No capítulo 4, sobre saídas para o trabalho de plataformas, os autores apontam algumas brechas e fissuras na lógica das plataformas digitais para driblar o algoritmo e resistir às pressões individuais cotidianas. Entretanto, no âmbito coletivo, é necessário que a maioria se reconheça como força de trabalho explorada, não como empreendedores. Embora as pautas entre os trabalhadores de aplicativos e plataformas não sejam homogêneas, considerando-se as leis de trabalho digno e decente da Organização Internacional do Trabalho (OIT), são destacados cinco princípios para empregos em plataformas digitais, seja nas ruas ou em casa: remuneração, condições de trabalho, contratos, gestão e representação. No Brasil, em 2023, a Aliança Nacional dos Entregadores de Aplicativos reivindicou, sobretudo, a formalização das relações de trabalho, da proteção social para acidentes de trabalho, das garantias de remuneração, da liberdade de associação e da sindicalização. Sobre a rigidez das plataformas, algumas universidades, em parceria com laboratórios de inovação, estão desenvolvendo um sistema digital público, para o livre acesso dos trabalhadores. Uma alternativa é o cooperativismo de plataforma.
No capítulo 5, sobre o cooperativismo de plataforma, os autores discutem como essas tecnologias podem ser apropriadas pelos trabalhadores, a partir de um movimento de luta de classes, ou seja, de baixo para cima, incluindo a possibilidade de políticas públicas, considerando sete princípios internacionais das cooperativas de trabalho: adesão livre e voluntária; gestão democrática; participação econômica dos membros; autonomia e independência; educação, formação e informação; intercooperação; interesse pela comunidade. As iniciativas e experiências internacionais no cooperativismo de plataformas são relevantes e podem servir de referência; entretanto, os autores pontuam as dificuldades em “tropicalizar” modelos do Norte Global e defendem a adaptação do cooperativismo de projetos à cultura e realidade brasileira, tanto em âmbito regional quanto nacional.
E qual é o futuro do trabalho por plataformas? Para os autores, a resposta depende da capacidade de organização dos movimentos sociais, considerando-se as brechas e fissuras em torno das formas emergentes de solidariedade e estruturação.
O desenvolvimento das tecnologias digitais modificou os processos e a organização do trabalho e amplificou globalmente as relações de trabalho individualizadas e invisibilizadas. A apropriação hegemônica das TIC pelo capital, embora não substitua o trabalho humano, visto que as máquinas não criam valor, potencializa e intensifica o trabalho, o controle e a vigilância sobre os assalariados formais (nos setores da indústria 4.0, dos serviços e do comércio) e informais, incluindo a enorme força de trabalho tipificada nesse livro como parte de um iceberg sem saída de “escravidão digital” 66. Antunes R. Uberização, trabalho digital e indústria 4.0. São Paulo: Boitempo; 2020..

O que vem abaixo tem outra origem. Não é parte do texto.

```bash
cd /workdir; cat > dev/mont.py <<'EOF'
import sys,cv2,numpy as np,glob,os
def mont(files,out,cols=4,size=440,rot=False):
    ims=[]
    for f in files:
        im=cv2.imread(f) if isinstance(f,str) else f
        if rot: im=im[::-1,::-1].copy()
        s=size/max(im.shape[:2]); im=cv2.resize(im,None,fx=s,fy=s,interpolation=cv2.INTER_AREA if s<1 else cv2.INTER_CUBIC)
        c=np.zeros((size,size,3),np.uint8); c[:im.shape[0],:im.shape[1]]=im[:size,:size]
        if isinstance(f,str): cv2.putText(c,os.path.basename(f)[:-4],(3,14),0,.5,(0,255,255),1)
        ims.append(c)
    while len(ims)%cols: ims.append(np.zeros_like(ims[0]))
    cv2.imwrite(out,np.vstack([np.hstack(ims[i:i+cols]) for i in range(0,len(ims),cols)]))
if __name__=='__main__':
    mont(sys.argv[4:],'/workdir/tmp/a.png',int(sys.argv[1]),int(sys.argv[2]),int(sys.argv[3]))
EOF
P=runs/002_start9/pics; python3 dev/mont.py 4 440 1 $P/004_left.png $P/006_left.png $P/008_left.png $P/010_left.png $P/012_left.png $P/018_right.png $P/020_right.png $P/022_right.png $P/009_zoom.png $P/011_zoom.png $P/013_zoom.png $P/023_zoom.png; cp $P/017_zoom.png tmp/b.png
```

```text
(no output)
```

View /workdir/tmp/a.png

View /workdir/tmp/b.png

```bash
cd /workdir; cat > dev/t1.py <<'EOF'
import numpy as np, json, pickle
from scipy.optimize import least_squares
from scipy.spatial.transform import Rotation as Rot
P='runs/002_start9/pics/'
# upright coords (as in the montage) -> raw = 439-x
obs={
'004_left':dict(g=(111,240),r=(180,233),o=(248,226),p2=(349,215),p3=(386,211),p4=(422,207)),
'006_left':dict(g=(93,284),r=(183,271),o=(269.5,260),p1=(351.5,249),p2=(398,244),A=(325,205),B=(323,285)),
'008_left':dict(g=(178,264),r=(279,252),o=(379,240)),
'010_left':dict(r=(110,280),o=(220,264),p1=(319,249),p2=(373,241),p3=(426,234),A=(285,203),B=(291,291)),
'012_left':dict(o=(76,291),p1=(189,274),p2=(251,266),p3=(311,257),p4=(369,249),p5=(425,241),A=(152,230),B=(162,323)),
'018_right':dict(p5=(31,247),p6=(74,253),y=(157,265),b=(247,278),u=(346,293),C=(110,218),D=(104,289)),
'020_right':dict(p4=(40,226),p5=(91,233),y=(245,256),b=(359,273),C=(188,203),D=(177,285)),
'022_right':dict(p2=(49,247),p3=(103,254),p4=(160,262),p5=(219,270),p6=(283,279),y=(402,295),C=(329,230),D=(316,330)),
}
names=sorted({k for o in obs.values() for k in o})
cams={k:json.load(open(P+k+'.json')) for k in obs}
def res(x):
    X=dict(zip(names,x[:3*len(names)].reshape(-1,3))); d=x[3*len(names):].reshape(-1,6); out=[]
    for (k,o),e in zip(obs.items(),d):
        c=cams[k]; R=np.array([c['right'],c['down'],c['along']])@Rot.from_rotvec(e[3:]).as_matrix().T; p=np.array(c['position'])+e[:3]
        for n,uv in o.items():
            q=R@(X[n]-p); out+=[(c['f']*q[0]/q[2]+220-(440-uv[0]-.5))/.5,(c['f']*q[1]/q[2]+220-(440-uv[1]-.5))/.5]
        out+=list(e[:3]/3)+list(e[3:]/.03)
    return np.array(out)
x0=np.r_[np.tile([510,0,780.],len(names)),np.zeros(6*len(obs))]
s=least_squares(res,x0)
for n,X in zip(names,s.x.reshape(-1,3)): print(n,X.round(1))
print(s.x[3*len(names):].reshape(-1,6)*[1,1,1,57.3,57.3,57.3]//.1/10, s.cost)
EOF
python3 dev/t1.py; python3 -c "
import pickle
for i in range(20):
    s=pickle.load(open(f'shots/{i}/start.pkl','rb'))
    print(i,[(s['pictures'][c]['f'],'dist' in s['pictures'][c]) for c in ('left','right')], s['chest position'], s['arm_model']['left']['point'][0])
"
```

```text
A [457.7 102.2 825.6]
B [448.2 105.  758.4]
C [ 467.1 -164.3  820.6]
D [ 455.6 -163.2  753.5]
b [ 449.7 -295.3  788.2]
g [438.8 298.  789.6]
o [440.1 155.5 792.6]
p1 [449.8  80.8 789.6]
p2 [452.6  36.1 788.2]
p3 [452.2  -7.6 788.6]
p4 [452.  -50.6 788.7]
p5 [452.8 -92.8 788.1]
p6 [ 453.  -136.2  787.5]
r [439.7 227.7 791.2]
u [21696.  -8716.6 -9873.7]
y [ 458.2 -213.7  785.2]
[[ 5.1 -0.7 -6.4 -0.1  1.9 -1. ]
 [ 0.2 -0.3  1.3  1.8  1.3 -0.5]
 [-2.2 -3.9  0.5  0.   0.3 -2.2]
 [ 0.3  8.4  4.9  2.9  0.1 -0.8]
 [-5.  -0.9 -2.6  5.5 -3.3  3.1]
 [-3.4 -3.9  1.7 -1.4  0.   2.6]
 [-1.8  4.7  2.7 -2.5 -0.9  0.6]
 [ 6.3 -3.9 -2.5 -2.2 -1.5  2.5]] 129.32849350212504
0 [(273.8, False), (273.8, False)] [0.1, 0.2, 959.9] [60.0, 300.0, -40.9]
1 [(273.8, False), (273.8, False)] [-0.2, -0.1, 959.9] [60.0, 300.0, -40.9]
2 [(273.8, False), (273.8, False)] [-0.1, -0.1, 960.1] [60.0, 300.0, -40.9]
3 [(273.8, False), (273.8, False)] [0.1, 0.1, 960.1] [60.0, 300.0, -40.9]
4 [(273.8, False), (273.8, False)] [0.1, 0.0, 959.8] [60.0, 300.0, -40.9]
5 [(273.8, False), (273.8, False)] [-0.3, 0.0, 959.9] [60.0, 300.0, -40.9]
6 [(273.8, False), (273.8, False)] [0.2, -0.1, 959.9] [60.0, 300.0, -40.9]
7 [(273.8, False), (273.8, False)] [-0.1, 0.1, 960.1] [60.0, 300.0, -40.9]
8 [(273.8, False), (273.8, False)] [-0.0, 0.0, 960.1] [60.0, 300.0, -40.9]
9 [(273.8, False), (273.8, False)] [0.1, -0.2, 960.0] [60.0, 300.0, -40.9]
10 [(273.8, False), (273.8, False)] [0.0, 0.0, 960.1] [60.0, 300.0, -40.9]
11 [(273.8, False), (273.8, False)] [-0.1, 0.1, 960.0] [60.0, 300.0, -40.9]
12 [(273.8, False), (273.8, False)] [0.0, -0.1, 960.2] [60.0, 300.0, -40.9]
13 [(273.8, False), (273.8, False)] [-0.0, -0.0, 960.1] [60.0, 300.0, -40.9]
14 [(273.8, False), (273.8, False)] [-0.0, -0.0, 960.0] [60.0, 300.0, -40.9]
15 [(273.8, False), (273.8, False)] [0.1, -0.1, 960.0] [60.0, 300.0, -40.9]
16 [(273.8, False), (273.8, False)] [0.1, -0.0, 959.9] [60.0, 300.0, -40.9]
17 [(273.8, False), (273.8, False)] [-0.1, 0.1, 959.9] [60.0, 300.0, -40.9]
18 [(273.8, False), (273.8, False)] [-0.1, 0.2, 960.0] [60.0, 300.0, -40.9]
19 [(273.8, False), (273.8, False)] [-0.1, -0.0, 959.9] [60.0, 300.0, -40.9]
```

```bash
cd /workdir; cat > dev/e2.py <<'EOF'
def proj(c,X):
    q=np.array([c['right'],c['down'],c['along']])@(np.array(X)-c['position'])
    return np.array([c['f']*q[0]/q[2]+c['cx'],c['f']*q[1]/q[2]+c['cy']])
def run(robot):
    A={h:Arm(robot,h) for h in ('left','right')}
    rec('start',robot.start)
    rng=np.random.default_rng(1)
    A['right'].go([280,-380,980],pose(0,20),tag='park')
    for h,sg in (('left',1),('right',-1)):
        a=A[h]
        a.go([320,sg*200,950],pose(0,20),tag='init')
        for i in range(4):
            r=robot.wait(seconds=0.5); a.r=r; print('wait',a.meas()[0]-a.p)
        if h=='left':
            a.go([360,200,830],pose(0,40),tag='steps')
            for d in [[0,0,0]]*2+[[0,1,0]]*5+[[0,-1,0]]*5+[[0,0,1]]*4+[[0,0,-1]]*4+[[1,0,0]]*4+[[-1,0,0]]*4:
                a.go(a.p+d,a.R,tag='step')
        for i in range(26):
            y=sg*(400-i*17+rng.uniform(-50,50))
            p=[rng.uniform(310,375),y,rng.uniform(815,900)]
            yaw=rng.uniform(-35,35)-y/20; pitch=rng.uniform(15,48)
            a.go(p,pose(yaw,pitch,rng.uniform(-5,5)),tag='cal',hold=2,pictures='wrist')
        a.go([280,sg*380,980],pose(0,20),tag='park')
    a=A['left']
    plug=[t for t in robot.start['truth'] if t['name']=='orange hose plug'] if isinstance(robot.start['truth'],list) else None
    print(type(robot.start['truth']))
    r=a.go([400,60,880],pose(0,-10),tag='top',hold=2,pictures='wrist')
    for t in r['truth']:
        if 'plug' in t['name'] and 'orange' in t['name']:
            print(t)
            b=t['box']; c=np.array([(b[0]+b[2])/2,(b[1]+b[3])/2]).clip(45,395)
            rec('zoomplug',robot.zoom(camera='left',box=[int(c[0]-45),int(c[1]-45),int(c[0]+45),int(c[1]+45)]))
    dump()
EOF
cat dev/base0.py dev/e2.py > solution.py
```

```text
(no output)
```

A pandemia de COVID-19 normalizou e ampliou o trabalho digital, que abrange as atividades em home office e nas ruas, com entregadores e motoristas por aplicativos, também intensificou a precarização do trabalho e eliminou a separação entre a vida privada e o trabalho. Nesse cenário, é perceptível o aumento do sofrimento e dos transtornos mentais, para aqueles que trabalham em casa, e dos acidentes graves, entre os motofretistas 77. Ferreira FG, Mendes ED, Naves ET. O mal-estar na uberização: reflexões acerca do trabalho na perspectiva da lógica neoliberal. Cad Psicol Soc Trab 2023; 26:e-195592.. O desafio do Sistema Único de Saúde (SUS) e sua plataforma digital (e-SUS) é conseguir adequar sua rede para acolher as demandas dessa força de trabalho cada vez mais refém das tecnologias digitais. A agenda da telessaúde pode ser o caminho mais promissor.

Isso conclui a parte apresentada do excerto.